The MBE Manager, a singleton, manages MBE object instances that are created from a MBE configuration object. A copy of the MBE configuration object is stored and updated within the MBE instance. MAF application developers can access the MBE configuration object at runtime to e.g. dynamically enable or disable MBE specific logging or to enable or disable collecting analytic events.
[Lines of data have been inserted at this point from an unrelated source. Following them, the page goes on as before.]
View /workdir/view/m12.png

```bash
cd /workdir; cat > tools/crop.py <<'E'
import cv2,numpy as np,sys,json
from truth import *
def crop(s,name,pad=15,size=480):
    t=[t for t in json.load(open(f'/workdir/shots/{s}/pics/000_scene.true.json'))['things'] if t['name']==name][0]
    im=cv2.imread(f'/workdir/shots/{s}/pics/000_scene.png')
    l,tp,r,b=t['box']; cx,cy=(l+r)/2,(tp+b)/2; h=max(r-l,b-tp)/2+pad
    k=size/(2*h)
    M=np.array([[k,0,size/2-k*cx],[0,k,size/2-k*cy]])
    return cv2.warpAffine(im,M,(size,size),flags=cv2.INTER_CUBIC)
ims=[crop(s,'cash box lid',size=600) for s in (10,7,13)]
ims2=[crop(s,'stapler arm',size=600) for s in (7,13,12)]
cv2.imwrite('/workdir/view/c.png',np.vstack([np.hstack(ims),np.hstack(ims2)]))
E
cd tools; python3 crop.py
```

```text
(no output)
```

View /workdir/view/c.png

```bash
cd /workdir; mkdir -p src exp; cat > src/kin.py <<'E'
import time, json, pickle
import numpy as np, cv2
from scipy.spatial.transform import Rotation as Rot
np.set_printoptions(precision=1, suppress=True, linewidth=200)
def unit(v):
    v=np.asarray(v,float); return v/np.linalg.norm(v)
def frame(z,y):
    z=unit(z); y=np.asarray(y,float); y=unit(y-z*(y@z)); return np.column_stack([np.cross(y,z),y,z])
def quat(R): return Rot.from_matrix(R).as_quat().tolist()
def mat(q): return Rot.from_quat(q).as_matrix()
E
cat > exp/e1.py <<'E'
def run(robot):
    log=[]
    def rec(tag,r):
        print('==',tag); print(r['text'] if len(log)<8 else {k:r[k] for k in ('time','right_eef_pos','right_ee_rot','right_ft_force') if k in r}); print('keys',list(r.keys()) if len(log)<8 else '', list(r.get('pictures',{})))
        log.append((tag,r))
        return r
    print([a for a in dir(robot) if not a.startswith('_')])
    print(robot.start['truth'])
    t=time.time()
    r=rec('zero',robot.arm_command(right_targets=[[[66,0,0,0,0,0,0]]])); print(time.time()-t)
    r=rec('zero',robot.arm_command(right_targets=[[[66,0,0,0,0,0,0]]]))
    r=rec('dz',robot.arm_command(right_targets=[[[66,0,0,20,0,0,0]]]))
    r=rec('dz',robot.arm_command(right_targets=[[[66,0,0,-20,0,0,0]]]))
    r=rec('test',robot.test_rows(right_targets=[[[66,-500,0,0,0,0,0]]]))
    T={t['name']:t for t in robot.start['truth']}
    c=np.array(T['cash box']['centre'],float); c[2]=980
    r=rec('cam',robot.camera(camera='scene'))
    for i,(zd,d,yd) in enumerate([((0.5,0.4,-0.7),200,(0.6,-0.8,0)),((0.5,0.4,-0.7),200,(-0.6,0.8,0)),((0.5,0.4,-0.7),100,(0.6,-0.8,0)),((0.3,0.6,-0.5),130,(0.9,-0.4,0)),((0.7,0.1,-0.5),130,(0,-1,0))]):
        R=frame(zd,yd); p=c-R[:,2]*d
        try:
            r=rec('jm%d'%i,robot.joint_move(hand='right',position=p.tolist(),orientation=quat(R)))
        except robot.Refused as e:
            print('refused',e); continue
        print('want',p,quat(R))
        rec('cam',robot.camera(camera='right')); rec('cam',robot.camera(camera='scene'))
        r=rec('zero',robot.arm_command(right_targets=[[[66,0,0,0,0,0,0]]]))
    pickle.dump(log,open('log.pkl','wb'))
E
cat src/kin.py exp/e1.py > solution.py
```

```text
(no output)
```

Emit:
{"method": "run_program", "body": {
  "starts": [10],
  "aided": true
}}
Service Proxy objects in MAF MCS Utility expose MCS platform REST API calls as typed native Java method calls.
To issue REST requests and handle JSON reponses, MAF MCS Utility wraps the MAF framework RestServiceAdapter class to benefits from MAF features like the security framework and the declarative REST connection framework.
MAF MCS Utility exampleThe code snippet below creates a MBE configuration object to then obtain a MBE instance from the MBE Manager to showcase how easy MCS integration becomes with MAF MCS Utility
MBEConfiguration mbeConfiguration = new MBEConfiguration( <mbe rest connection>,<mobileBackendId>, <anonymous key string>,<application key string>, MBEConfiguration.AuthenticationType.BASIC_AUTH);
MBE mobileBackend = MBEManager.getManager(). createOrRenewMobileBackend(<mobile backend Id>, mbeConfiguration);
As you can see, the majority of the code lines above are to define the mobile backend specific information like the MCS MBE id, its base URL, as well as the anonymous key (for public access) and the application client key, which allows MAF MCS Utility to register a MAF application with MCS to receive push notifications from MCS. Once you have a handle to the MBE object you call service proxy objects for a specific MCS platform interface as shown below.
UserInfo userInfo = mobileBackend.getServiceProxyUserInfo();
Analytics analyticsProxy = mobileBackend.getServiceProxyAnalytics();
Storage storageProxy = mobileBackend.getServiceProxyStorage();
CustomAPI customApiProxy = mbe.getServiceProxyCustomApi();
Where to get MAF MCS Utility
MAF MCS Utility ships as part of the MAF 2.1.3 public samples. The sample contains the MAF MCS Utility source code, a compiled ready-to-use mafmcsutility.jar library file and a MAF application that demonstrate how to use MAF MCS Utility.
The MAF MCS Utility sample application (shown in the image below) is a generic Oracle MCS tester that can be configured to run against any MCS public cloud instance.
MAF MCS Utility Positioning
MAF MCS Utility provides MCS SDK functionality for Oracle MAF application developers to easily integrate calls to Oracle Mobile Cloud Services in their mobile applications. It improves developer productivity by shifting the "think REST" development style to "think Java" when accessing Oracle MCS platform APIs from MAF applications, which also means less code to write.
Because MAF MCS Utility implements the same architecture access pattern as the existing (and future) MCS SDK there is no extra learning curve to it. If you can do it in Android and iOS, you can do it in MAF as well (and vice versa).
MAF MCS Utility Developer Guide
MAF MCS Utility is further explained in a developer guide, which also covers the MAF MCS Utility public sample application. For each service proxy, the developer guide points you to where in the public sample you find sample code to study and reuse.